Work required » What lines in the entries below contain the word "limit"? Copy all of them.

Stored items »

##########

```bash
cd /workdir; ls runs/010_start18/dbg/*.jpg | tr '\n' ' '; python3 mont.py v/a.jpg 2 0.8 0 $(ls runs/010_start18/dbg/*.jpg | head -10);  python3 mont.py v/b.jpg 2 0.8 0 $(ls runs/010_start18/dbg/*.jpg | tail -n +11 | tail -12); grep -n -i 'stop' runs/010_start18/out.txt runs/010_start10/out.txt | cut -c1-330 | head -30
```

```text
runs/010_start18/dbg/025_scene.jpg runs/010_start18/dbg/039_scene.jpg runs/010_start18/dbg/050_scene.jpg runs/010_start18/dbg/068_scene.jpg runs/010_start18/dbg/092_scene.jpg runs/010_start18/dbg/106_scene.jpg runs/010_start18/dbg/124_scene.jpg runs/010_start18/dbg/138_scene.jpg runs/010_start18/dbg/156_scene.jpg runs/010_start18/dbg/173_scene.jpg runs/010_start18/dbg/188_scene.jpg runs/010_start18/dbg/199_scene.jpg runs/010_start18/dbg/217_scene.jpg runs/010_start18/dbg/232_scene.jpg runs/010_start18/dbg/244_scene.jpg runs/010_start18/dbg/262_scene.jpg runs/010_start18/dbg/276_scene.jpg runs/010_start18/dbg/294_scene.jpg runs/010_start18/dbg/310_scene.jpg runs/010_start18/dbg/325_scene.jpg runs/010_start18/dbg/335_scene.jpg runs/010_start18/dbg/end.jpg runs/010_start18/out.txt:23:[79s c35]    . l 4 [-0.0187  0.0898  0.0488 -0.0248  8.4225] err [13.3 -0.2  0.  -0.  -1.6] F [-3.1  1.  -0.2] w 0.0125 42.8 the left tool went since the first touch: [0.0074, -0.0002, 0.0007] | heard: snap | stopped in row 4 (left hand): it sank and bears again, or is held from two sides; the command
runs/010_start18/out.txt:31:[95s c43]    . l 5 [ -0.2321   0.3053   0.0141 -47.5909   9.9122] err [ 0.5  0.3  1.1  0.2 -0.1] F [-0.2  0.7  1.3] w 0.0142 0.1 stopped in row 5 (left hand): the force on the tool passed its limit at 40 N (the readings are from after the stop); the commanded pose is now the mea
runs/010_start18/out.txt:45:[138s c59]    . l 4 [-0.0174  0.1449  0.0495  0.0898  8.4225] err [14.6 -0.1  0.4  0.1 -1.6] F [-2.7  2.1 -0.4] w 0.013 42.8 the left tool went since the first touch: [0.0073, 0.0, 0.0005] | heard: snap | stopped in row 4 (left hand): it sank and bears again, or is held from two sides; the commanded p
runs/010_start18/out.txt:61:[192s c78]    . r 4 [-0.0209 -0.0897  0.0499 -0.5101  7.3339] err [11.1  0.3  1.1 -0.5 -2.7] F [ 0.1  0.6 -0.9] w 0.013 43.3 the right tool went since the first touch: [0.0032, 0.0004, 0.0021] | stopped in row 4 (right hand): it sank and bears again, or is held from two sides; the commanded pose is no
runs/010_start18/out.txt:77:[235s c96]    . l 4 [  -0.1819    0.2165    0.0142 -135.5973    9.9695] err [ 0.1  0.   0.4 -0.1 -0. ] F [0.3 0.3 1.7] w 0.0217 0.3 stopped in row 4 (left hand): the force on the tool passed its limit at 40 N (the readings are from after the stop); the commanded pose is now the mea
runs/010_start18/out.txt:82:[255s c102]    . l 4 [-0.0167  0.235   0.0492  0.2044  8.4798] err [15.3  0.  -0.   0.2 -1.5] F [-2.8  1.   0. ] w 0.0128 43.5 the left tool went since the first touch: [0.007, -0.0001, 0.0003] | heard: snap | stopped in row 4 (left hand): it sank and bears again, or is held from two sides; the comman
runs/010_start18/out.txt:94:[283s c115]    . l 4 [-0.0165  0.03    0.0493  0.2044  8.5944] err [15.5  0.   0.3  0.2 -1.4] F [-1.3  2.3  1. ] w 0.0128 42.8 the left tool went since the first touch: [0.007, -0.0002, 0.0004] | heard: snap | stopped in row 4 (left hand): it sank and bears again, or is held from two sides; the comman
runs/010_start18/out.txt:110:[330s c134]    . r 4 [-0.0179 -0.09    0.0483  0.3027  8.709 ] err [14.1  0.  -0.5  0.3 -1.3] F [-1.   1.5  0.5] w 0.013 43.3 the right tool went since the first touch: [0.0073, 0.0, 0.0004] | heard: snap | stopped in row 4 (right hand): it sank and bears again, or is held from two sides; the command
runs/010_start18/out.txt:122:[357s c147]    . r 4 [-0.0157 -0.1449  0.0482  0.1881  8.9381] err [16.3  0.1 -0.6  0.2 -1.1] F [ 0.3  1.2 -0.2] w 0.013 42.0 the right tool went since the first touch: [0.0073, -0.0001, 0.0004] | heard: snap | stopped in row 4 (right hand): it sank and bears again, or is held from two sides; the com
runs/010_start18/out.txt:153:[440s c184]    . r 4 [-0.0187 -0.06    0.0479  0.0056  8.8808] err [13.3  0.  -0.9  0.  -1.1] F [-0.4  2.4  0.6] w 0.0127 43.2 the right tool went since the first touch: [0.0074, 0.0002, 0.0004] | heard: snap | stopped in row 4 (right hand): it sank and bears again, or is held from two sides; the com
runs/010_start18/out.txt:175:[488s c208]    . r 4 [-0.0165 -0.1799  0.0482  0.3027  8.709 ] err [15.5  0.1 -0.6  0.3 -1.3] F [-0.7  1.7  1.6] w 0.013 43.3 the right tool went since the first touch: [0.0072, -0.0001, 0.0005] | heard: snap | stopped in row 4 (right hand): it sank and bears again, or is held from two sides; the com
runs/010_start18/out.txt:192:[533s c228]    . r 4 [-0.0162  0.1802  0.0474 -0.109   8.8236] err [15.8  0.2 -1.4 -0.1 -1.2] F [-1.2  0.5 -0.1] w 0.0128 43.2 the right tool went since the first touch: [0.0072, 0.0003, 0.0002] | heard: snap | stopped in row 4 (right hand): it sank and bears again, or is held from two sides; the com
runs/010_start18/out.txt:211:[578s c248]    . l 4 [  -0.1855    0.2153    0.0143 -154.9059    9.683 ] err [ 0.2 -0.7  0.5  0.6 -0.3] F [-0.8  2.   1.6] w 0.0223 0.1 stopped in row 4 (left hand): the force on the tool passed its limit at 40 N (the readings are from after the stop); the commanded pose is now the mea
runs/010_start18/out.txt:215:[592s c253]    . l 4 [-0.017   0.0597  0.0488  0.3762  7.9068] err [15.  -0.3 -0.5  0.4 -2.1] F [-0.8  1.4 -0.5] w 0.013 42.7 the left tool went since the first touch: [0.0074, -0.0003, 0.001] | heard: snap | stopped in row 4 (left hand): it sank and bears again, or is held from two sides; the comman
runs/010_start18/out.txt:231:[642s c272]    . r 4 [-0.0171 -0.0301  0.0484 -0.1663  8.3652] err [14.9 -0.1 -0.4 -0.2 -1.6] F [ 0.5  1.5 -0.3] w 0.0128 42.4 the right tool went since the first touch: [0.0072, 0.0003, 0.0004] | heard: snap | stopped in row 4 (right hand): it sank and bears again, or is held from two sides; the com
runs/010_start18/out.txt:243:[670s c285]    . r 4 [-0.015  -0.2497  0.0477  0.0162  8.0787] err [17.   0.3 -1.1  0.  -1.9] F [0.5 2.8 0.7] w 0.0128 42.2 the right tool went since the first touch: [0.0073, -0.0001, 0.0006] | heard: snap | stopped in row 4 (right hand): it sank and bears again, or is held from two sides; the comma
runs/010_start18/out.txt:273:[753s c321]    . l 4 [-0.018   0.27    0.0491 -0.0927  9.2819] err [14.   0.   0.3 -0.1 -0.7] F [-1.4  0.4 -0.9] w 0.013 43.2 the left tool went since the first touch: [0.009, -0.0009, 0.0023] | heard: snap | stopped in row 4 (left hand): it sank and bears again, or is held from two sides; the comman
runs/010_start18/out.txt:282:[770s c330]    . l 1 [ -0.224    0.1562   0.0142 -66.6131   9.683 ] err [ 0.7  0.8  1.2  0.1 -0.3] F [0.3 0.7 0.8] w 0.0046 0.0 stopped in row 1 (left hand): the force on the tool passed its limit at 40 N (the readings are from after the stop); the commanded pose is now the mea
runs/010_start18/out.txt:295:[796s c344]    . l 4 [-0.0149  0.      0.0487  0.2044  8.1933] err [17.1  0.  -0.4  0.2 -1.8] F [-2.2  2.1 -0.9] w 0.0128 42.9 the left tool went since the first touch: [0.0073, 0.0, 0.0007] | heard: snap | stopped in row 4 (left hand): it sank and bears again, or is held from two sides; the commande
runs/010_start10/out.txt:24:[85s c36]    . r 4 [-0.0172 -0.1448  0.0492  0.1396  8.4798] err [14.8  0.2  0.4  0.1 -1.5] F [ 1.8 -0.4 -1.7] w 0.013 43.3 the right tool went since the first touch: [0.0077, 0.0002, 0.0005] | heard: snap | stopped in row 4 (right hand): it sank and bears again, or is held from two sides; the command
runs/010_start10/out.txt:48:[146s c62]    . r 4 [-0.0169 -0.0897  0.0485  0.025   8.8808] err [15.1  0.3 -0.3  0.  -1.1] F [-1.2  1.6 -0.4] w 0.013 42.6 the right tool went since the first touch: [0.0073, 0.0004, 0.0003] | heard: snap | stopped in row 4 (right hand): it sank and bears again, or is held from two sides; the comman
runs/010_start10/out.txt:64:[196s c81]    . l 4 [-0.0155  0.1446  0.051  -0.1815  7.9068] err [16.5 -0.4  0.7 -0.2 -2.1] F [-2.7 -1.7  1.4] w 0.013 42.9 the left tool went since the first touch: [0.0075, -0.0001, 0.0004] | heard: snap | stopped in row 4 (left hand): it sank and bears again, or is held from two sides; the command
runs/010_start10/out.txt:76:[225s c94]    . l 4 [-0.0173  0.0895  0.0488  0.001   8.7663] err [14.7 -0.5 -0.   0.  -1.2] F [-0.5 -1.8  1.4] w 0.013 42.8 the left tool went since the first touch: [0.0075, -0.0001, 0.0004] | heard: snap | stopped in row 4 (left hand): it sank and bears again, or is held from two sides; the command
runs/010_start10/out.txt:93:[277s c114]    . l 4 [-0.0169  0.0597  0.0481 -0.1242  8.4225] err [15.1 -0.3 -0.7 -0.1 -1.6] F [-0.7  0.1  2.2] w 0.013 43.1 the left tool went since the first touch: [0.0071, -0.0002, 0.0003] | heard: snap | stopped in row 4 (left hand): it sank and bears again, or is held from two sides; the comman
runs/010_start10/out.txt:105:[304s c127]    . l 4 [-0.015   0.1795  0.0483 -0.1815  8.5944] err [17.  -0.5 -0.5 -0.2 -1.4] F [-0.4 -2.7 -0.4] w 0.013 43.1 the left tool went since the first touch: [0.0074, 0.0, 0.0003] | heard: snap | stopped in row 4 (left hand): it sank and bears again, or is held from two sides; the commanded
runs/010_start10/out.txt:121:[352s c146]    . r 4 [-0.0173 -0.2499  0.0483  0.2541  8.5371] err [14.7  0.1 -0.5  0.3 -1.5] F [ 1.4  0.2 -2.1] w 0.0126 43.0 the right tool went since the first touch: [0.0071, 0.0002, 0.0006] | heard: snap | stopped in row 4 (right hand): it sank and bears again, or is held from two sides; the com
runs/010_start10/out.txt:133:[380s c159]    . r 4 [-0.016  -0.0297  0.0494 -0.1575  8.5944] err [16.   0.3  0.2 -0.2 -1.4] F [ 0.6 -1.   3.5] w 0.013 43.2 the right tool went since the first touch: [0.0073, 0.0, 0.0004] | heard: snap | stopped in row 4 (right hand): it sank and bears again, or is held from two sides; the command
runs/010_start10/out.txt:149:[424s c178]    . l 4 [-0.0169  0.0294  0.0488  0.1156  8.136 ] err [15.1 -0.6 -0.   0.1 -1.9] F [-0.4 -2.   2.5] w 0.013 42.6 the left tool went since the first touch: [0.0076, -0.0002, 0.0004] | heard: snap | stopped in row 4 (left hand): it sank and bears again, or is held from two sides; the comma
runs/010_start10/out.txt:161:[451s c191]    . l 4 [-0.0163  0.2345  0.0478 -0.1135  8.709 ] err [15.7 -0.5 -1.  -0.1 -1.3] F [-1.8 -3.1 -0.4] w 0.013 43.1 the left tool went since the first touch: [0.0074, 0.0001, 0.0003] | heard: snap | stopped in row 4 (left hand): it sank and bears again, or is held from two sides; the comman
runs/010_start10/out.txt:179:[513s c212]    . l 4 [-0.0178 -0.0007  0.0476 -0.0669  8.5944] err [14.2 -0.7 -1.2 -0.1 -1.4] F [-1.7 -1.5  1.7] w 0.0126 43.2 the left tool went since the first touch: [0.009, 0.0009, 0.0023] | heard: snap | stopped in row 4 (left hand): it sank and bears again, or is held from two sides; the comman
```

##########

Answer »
runs/010_start18/out.txt:31:[95s c43]    . l 5 [ -0.2321   0.3053   0.0141 -47.5909   9.9122] err [ 0.5  0.3  1.1  0.2 -0.1] F [-0.2  0.7  1.3] w 0.0142 0.1 stopped in row 5 (left hand): the force on the tool passed its limit at 40 N (the readings are from after the stop); the commanded pose is now the mea
runs/010_start18/out.txt:77:[235s c96]    . l 4 [  -0.1819    0.2165    0.0142 -135.5973    9.9695] err [ 0.1  0.   0.4 -0.1 -0. ] F [0.3 0.3 1.7] w 0.0217 0.3 stopped in row 4 (left hand): the force on the tool passed its limit at 40 N (the readings are from after the stop); the commanded pose is now the mea
runs/010_start18/out.txt:211:[578s c248]    . l 4 [  -0.1855    0.2153    0.0143 -154.9059    9.683 ] err [ 0.2 -0.7  0.5  0.6 -0.3] F [-0.8  2.   1.6] w 0.0223 0.1 stopped in row 4 (left hand): the force on the tool passed its limit at 40 N (the readings are from after the stop); the commanded pose is now the mea
runs/010_start18/out.txt:282:[770s c330]    . l 1 [ -0.224    0.1562   0.0142 -66.6131   9.683 ] err [ 0.7  0.8  1.2  0.1 -0.3] F [0.3 0.7 0.8] w 0.0046 0.0 stopped in row 1 (left hand): the force on the tool passed its limit at 40 N (the readings are from after the stop); the commanded pose is now the mea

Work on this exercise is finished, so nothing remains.